Routine vaccines for adults may reduce dementia risk, a review of more than 100 million people suggests.
The research found both flu and shingles vaccines were associated with a lower risk in adults aged 50 and over.
The shingles (herpes zoster) jab was linked to a 24 per cent lower risk of any dementia and a 47 per cent lower risk of Alzheimer’s disease.
A joint Italian-Canadian neuroscience review points to a pattern that public health experts say is hard to ignore, suggesting vaccines against common infections may offer long-term protection against the UK’s leading cause of death.
With an ageing population, about two million people are projected to be living with dementia in the UK by 2050.
Prof Sir Andrew Pollard is director of the Oxford Vaccine Group and former chair of the Joint Committee on Vaccination and Immunisation.
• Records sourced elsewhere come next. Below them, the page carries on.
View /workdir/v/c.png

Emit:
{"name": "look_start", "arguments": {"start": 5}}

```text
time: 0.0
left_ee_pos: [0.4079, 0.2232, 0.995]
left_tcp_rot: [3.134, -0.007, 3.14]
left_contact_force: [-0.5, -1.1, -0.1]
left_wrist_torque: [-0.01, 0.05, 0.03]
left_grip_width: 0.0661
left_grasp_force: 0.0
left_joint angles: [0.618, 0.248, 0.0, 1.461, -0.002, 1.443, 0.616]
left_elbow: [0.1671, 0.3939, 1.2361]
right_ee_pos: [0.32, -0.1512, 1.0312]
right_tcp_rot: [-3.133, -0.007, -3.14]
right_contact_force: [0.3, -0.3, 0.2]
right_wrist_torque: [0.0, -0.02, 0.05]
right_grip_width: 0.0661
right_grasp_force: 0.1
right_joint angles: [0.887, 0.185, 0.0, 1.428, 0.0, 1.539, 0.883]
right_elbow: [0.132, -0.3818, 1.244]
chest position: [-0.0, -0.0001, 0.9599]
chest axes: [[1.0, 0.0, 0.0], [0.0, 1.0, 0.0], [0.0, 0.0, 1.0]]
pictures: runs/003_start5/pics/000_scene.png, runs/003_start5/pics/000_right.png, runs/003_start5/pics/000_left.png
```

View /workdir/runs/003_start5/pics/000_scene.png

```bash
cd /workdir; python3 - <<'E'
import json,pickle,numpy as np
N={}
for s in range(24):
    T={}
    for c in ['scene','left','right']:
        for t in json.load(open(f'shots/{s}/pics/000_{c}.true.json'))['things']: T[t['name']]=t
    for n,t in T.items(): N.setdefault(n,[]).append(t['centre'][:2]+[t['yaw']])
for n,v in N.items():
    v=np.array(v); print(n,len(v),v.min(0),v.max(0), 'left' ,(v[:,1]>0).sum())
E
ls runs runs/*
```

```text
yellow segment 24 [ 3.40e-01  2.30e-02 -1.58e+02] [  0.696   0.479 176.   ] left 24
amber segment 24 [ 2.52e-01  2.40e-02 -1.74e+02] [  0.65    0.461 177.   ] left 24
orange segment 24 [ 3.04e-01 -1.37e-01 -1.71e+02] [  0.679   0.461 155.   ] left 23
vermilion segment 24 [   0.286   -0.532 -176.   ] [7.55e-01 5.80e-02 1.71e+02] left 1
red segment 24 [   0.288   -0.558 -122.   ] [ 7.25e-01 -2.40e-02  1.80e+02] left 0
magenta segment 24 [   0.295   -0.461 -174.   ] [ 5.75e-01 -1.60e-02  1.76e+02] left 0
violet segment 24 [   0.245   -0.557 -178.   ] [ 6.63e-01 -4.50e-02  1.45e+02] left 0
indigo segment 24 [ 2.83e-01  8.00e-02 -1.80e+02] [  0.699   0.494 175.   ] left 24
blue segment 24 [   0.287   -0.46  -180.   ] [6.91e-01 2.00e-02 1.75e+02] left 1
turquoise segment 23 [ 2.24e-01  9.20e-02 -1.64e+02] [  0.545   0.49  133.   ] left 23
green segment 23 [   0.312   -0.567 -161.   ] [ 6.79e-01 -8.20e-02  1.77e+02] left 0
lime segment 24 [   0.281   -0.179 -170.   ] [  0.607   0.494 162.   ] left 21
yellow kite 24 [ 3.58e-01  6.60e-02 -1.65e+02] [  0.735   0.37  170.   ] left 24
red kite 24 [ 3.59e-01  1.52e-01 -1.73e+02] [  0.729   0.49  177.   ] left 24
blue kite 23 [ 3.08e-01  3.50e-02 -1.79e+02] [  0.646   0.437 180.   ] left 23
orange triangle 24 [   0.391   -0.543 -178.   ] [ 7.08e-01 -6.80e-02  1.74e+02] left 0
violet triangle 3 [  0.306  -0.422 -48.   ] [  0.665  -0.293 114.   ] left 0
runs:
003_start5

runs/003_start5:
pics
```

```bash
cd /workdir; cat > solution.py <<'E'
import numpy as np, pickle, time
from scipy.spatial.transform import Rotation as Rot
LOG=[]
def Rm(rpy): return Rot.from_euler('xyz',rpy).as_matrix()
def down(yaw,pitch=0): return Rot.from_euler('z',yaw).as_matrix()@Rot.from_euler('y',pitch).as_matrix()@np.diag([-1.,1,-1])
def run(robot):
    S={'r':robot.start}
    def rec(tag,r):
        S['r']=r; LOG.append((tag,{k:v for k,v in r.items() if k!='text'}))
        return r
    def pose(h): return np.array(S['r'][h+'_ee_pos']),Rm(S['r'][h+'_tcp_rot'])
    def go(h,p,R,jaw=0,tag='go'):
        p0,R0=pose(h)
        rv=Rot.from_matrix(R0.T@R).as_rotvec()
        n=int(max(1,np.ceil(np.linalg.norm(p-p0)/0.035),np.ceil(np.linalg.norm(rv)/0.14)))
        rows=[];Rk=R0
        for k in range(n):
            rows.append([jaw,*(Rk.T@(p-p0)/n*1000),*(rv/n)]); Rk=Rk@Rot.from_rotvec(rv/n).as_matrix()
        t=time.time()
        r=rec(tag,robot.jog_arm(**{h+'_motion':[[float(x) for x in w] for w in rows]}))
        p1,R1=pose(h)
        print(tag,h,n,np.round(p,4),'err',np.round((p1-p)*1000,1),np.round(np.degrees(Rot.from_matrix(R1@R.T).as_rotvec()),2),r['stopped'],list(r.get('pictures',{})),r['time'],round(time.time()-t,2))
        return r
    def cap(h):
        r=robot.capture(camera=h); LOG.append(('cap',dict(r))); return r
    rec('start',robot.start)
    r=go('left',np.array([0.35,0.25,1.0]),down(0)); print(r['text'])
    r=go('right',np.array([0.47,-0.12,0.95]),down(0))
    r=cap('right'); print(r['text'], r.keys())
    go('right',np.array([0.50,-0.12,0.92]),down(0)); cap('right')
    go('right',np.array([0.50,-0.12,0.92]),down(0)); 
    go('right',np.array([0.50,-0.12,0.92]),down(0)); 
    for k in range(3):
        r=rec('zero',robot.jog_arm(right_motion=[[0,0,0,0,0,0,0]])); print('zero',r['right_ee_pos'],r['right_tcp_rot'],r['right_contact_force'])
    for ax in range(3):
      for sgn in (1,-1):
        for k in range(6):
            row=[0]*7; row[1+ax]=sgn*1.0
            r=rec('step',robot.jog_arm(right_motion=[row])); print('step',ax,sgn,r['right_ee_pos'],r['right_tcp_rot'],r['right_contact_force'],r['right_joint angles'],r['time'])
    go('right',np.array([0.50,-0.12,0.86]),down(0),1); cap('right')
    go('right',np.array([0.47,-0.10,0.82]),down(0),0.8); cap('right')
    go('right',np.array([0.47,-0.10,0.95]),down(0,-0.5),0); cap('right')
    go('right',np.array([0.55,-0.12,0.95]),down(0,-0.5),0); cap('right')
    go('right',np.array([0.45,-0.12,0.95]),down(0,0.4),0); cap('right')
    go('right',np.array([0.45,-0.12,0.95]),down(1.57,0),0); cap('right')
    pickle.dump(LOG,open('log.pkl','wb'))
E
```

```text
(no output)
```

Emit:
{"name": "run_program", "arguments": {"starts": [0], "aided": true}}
He said: “Vaccines for pneumonia, shingles, and influenza in older adults have been shown to reduce the risk of serious infections and hospitalisation caused by these diseases.
“But studies in the past few years have raised the intriguing possibility that vaccination could also provide a welcome reduction in the risk of dementia, a disease which places a huge burden on society and the NHS.”
A separate large-scale randomised trial in Wales compared shingles vaccines Zostavax and Shingrix to address the “healthy user effect”, where people who get vaccinated tend to be more health-conscious. As both groups were vaccinated, this helped control for that bias.
The results showed those receiving the newer Shingrix vaccine had a substantially lower risk of developing dementia over subsequent years.
Dr Maxime Taquet, clinical lecturer in psychiatry at Oxford, who led that study, said: “The size and nature of this study makes these findings convincing, and should motivate further research.”